This is Part 6 of a series on Deep Adaptation, Degrowth and MMT that I am steadily writing. I have previously written in this series that there will need to be a major change in the composition of output and the patterns of consumption if we are to progress towards a sustainable future. It will take more than cutting material production and consumption. We have to make some fundamental shifts in the way we think about materiality. The topic today is about consumption but a specific form – our food and diets. Some readers might know that there has been a long-standing debate across the globe on whether a vegetarian/vegan diet is a more sustainable path to follow than the traditional meat-eating diet. Any notion that the ‘meat’ industry is environmentally damaging is vehemently resisted by the big food corporations. Like anything that challenges the profit-seeking corporations there is a massive smokescreen of misinformation created to prevent any fundamental change. New research, however, makes it clear that we can achieve substantial reductions in carbon emissions by abandoning meat products in our diets and the gains are disproportionately biased towards the richest nations. I have long argued that I find a fundamental contradiction in those who espouse green credentials and advocate dramatic behavioural shifts to deal with climate change while a the same time eating meat products. The recent research supports that argument.
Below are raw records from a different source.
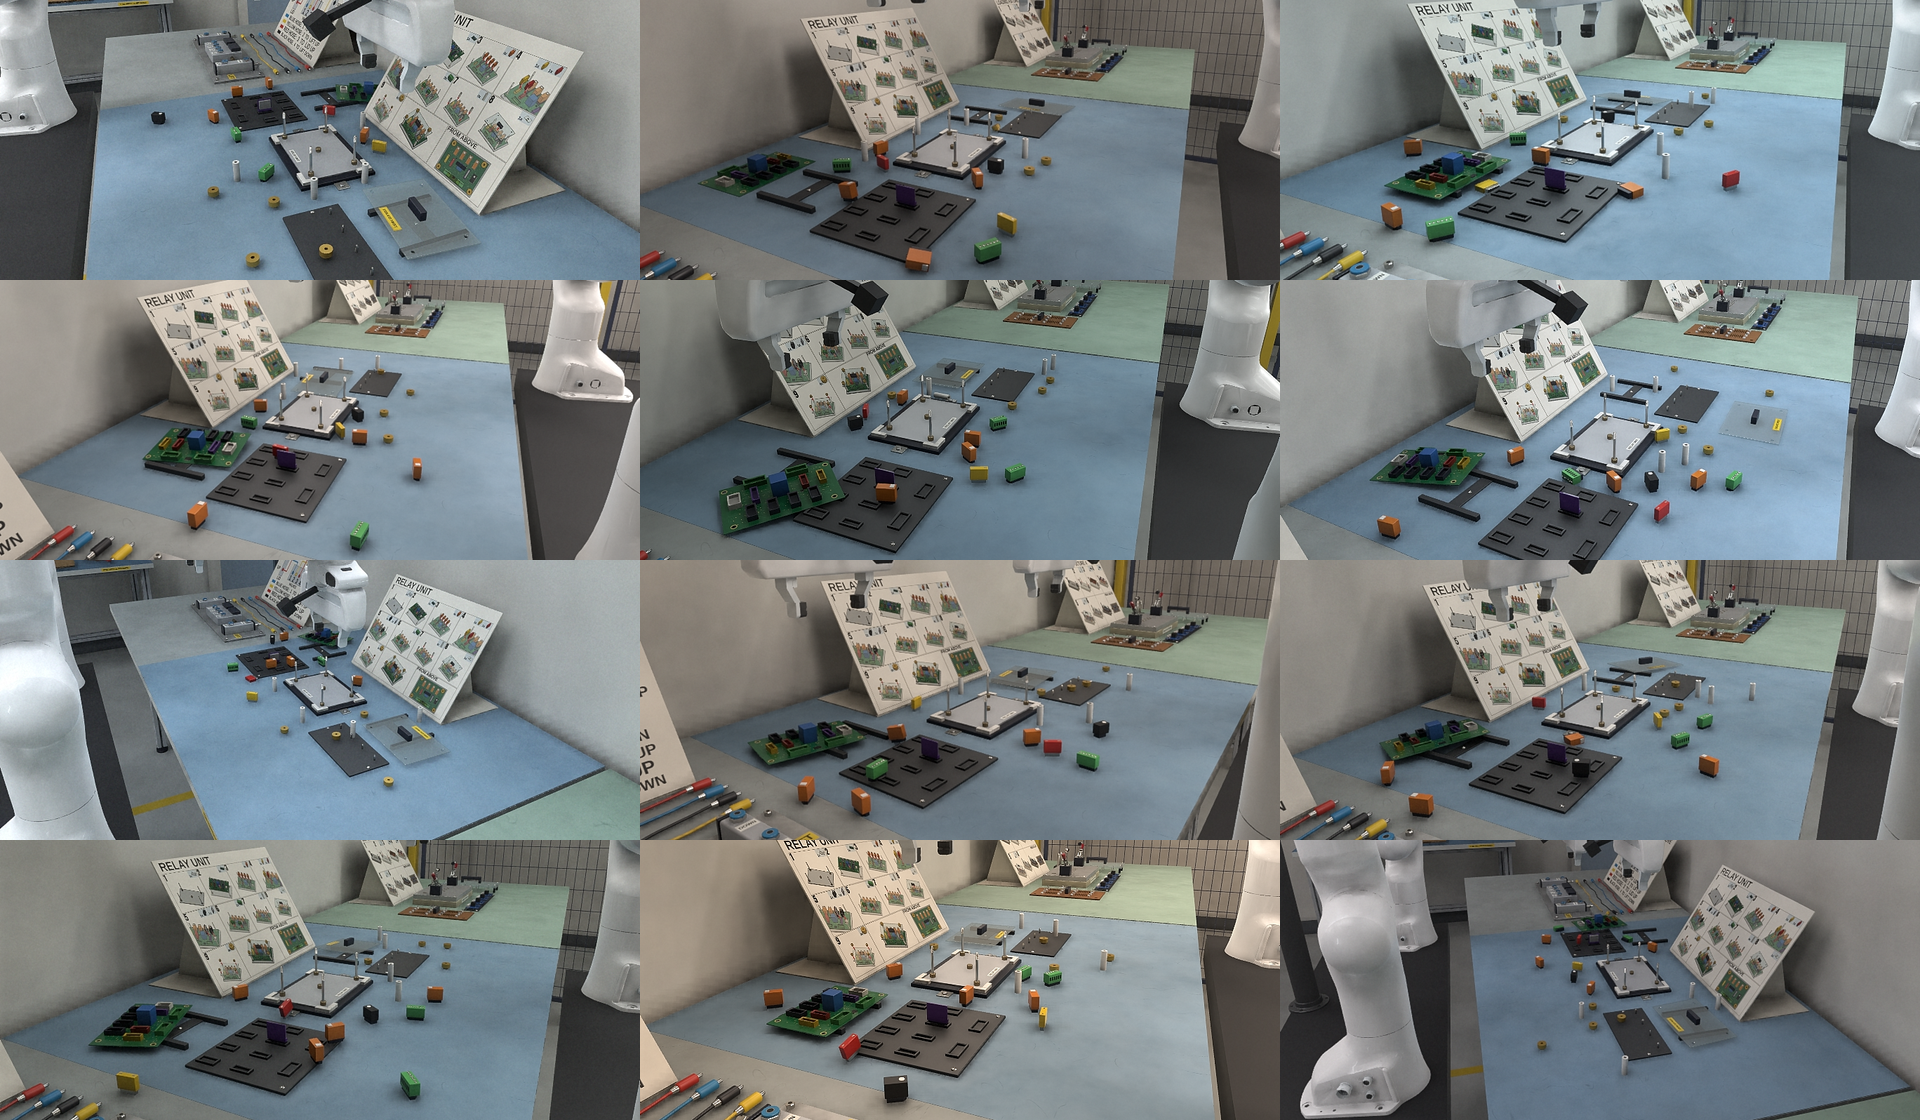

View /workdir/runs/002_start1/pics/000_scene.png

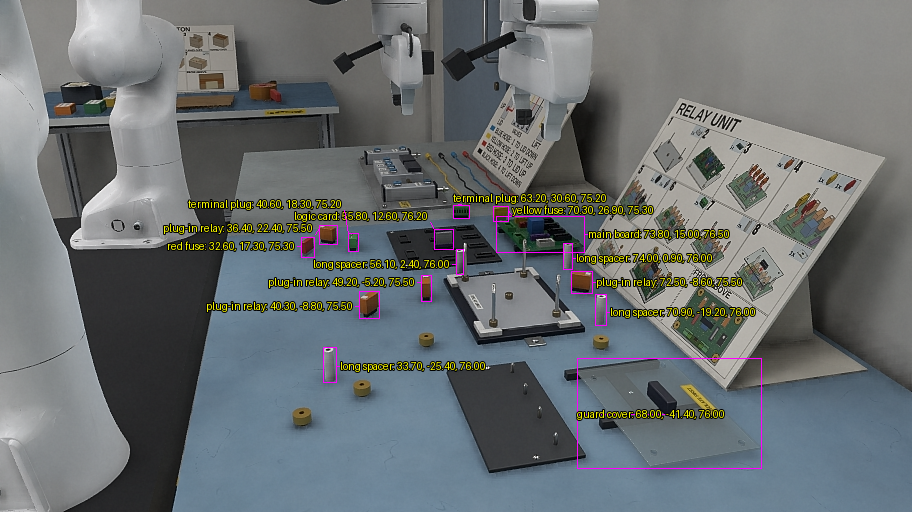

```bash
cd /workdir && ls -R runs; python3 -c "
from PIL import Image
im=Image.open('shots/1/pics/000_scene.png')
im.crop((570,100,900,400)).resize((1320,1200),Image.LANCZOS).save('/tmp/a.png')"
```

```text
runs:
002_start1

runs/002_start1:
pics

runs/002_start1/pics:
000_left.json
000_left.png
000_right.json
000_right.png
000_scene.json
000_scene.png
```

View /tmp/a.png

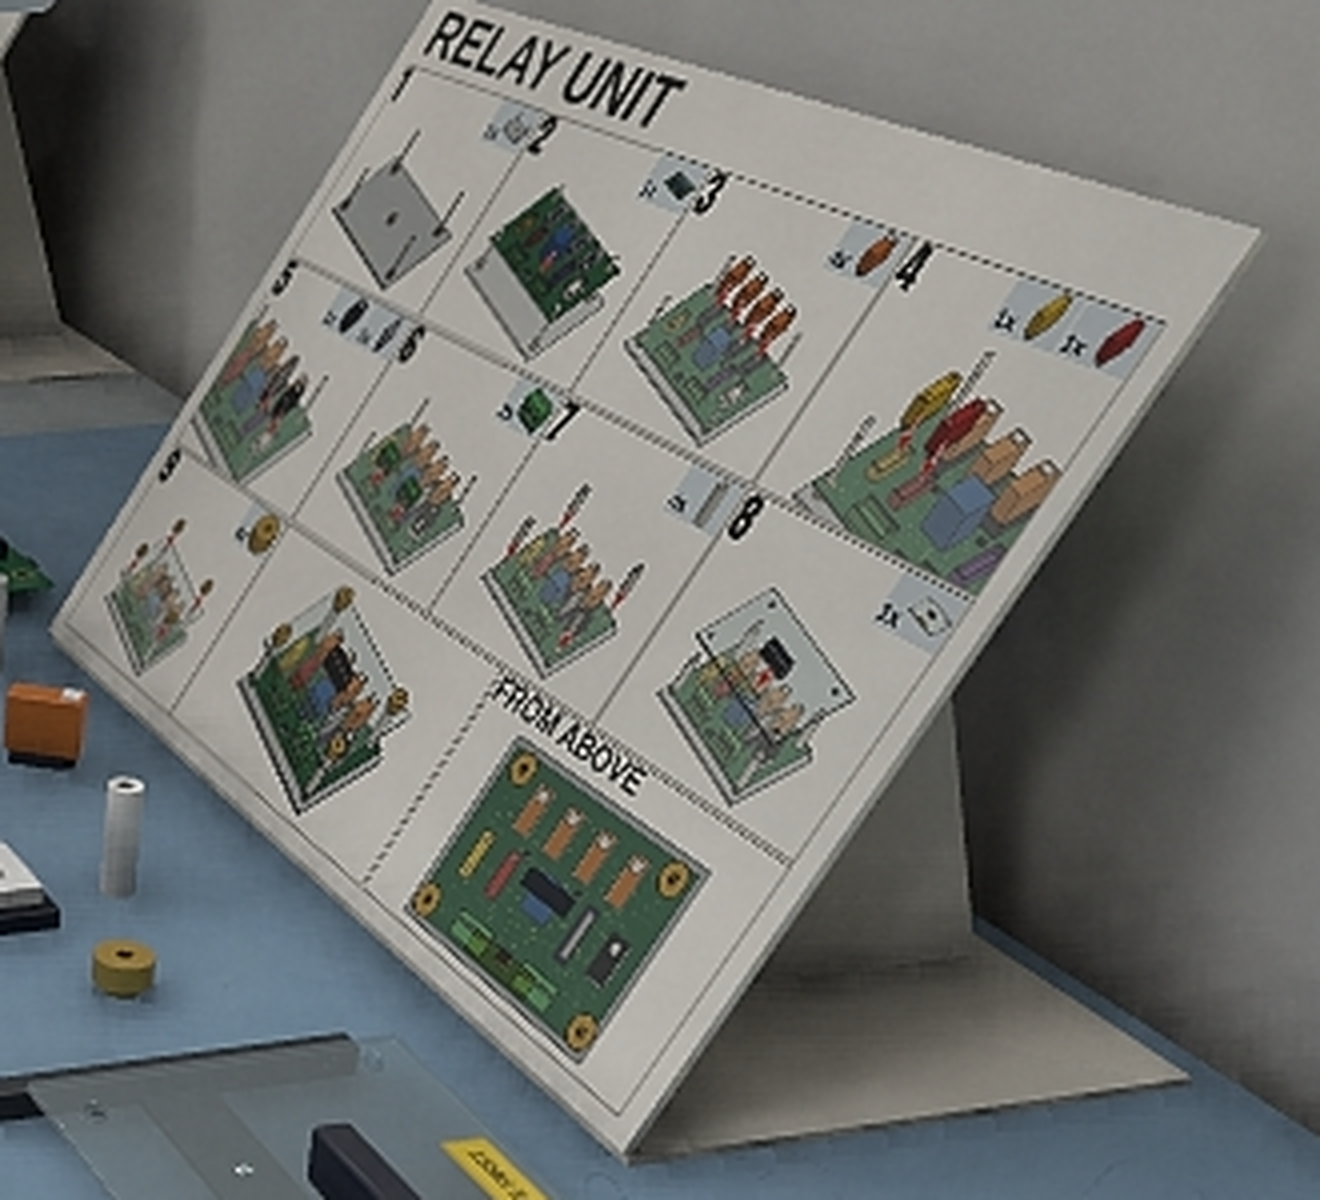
So Greenies, give up the steaks and the chickens and get on your bikes and head to the greengrocer and start cooking plants.

In 1971, American author Frances Moore Lappé published – Diet for a Small Planet – which detailed really for the first time that our dietary choices impacted on our natural environment and influenced food security across the globe.

She advocated a vegetarian diet and argued that beef cattle production was a ‘protein factory in reverse’.

The food activism in that period was linked to all the other ‘movements’ that were happening a the time – civil rights in the US, anti-imperialist protests including opposition to the Vietnam war, womens’ rights, etc.

I was starting out at University in that period and these debates were all interlinked.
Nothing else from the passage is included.